Wed 12 Feb 2025
A Movie Review by Jonathan Lewis: THE CURSE OF THE WEREWOLF (1961).
Posted by Steve under Horror movies , Reviews[4] Comments
THE CURSE OF THE WEREWOLF. Hammer Films, UK, 1961. Universal Pictures, US, 1961. Clifford Evans, Oliver Reed, Yvonne Romain, Catherine Feller, Anthony Dawson. Based on the novel The Werewolf of Paris, by Guy Endore. Director: Terence Fisher.
The Curse of the Werewolf was apparently the first werewolf movie filmed in color. Good thing, then, it was a Hammer production, given the studios use of lush color schemes in its set and costume design. The bright colors, along with the overarching Gothic atmosphere, work well in telling the story of Leon Corledo (Oliver Reed), an eighteenth-century Spaniard tragically born as the product of a violent rape. Both the circumstances of his conception and his birth have not worked in his favor. Far from it. He’s been cursed with lycanthropy. In other words, the poor bastard’s a werewolf.
Although it takes a while for the story to get going, The Curse of the Werewolf eventually delivers the goods any good horror connoisseur looks for in a film, including a great special effects man-to-beast transformation. There’s some genuine pathos here too. Reed’s character desperately doesn’t want to be a monster, although he realizes that there is a scant chance in reversing his cursed fate. It’s up to Corledo’s adopted father to eventually put the werewolf down once and for all.
The cast benefits from a solid group of talented actors, some of whom you’ve probably seen in other Hammer films. This includes Clifford Evans (Kiss of the Vampire) and Yvonne Romain (Night Creatures). As far as the score, it’s an unusually captivating one by British composer Benjamin Frankel. Listen here:
Overall, a solidly constructed, very British werewolf film. I give it a hairy thumbs up.
February 13th, 2025 at 6:57 am
CURSE OF THE WEREWOLF screenwriter Anthony Hinds (under the pseudonym “John Elder”) went to the well one further time with 1975’s LEGEND OF THE WEREWOLF (this time without crediting Endore’s source novel), directed by Freddy Francis and starring Peter Cushing and Ron Moody. The film was novelized by “Robert Black” (Robert Holdstock — his first novel) in 1976.
February 13th, 2025 at 7:40 am
Not a patch on Endore’s quirky novel, but a decent job on its own terms, with strong performances by Reed, Evans, and a recognisable cast of Hammer regulars–Michael Ripper, Warren Mitchell, Richard Wordsworth. The kid who plays Leon as a child, Justin Walters, looks remarkably like Reed and holds his own with the adults.
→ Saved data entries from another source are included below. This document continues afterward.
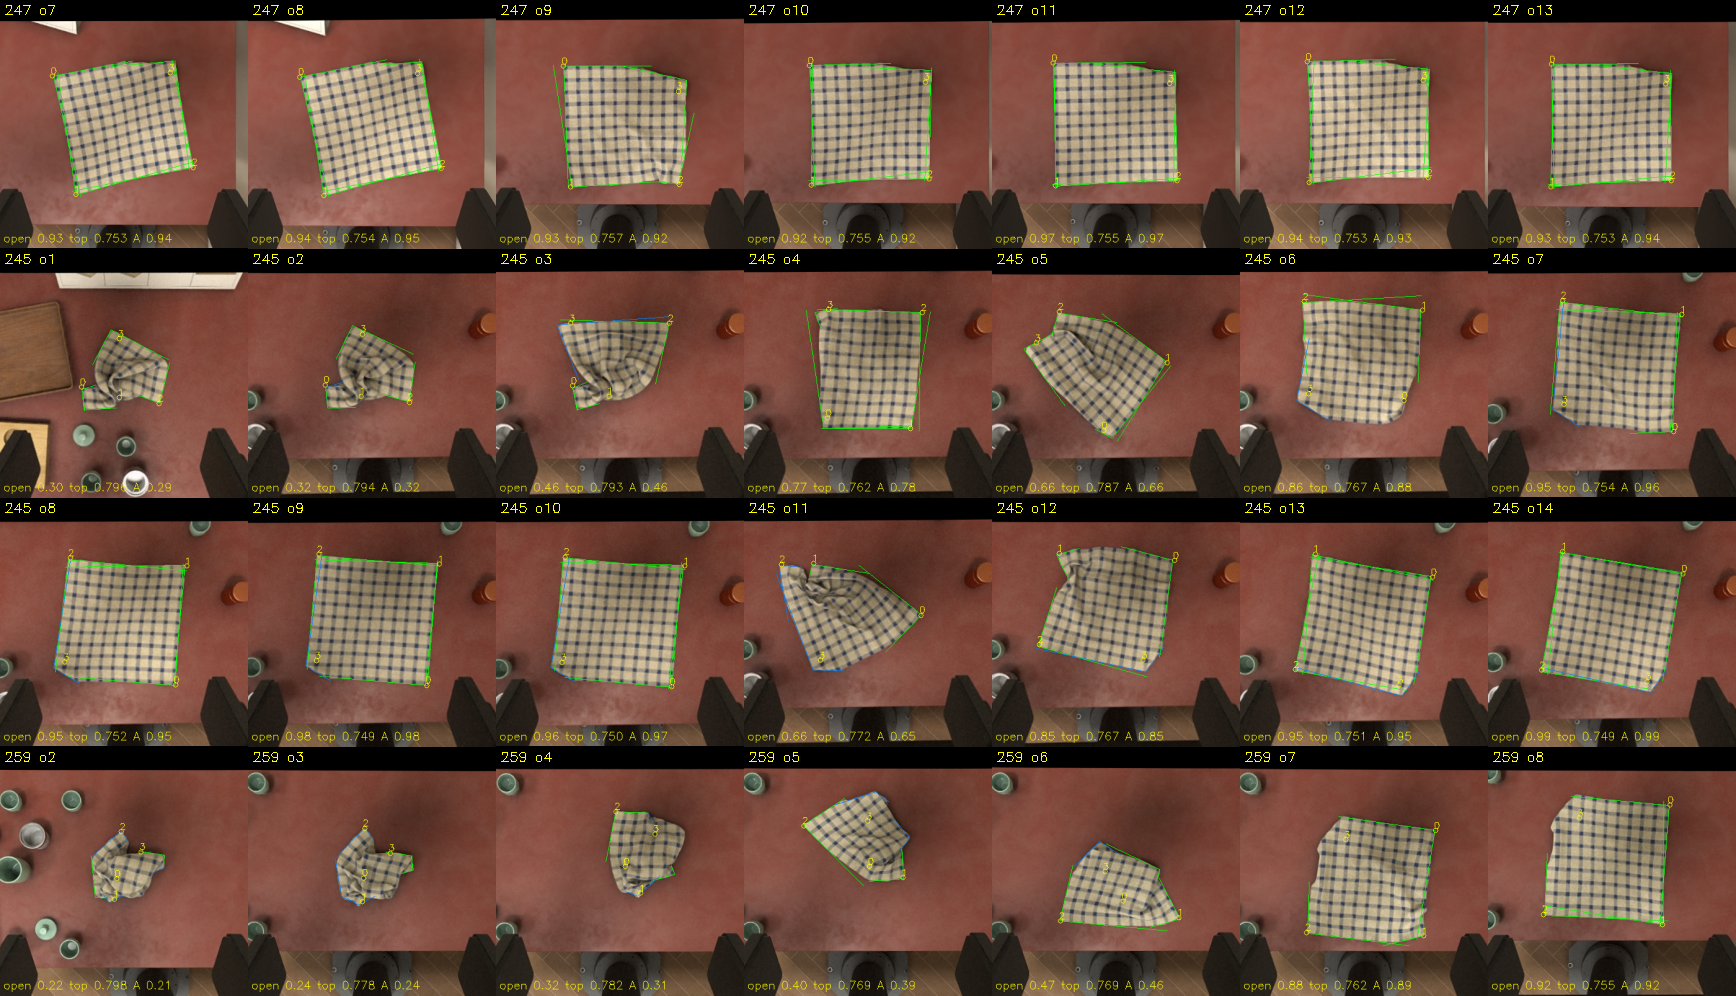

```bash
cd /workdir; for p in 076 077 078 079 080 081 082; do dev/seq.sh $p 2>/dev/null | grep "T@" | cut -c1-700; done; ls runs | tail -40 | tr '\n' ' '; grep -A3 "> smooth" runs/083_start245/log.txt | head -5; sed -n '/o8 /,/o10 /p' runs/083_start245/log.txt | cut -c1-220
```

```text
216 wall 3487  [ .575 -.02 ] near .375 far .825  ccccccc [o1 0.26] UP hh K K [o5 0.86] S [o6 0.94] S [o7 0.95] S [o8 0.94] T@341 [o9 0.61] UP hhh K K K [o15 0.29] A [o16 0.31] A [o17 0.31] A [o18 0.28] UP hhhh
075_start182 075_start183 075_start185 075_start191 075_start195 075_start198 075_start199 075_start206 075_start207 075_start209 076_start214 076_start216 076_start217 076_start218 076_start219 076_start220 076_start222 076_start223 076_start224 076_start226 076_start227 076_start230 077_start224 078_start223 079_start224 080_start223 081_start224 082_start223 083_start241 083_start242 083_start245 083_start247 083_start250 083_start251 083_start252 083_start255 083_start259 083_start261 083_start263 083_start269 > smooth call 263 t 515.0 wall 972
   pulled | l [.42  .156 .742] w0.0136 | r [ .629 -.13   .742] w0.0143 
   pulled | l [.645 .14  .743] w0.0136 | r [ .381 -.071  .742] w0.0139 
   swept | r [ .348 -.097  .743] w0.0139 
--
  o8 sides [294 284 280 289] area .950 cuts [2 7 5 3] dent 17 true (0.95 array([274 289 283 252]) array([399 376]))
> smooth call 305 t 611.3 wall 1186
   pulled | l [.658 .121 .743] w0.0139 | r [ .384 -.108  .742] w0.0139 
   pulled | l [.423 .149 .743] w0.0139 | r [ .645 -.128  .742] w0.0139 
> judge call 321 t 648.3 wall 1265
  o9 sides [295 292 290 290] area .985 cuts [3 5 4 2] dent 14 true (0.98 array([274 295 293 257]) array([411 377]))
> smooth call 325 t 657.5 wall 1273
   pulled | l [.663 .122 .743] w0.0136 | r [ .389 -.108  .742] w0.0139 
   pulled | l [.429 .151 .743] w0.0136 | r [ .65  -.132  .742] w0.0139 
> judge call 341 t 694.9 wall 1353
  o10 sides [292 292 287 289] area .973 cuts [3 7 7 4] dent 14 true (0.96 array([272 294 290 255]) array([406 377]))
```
February 13th, 2025 at 8:26 am
It does indeed “takes a while for [it] to get going”; Reed’s leisurely backstory takes up the slow first half before we even see him, which is one reason why I’ve never loved this film as much as I wanted to and thought I should.
In his first screenwriting credit, “Elder” transposed Endore’s novel to Spain to utilize sets already built for Hammer’s proposed Spanish Inquisition movie, which had been pre-emptively condemned by the Catholic Church.
A scenarist himself, Endore worked with Tod Browning on Mark of the Vampire and The Devil-Doll…not to mention being cited by me on this very blog for the Nero Wolfe adaptation The League of Frightened Men, and on my own for his contribution to the Fred Astaire/Ginger Rogers vehicle Carefree! Evidently a man of many parts…
Perhaps worth noting that the 1975 lupine reunion of Hammer vets Elder, Francis, and Cushing was one of only three features produced by Tyburn, the short-lived company co-founded by Freddie’s son, Kevin Francis.
February 14th, 2025 at 11:48 pm
Endore’s novel was more Dumas history than horror and loosely based on actual events, still the film manages to work and Reed is a major bonus bringing the same energy to his character here he did to Bill Sykes in OLIVER. Nothing subtle about the performance, but it is Hammer Horror, and nothing subtle was called for.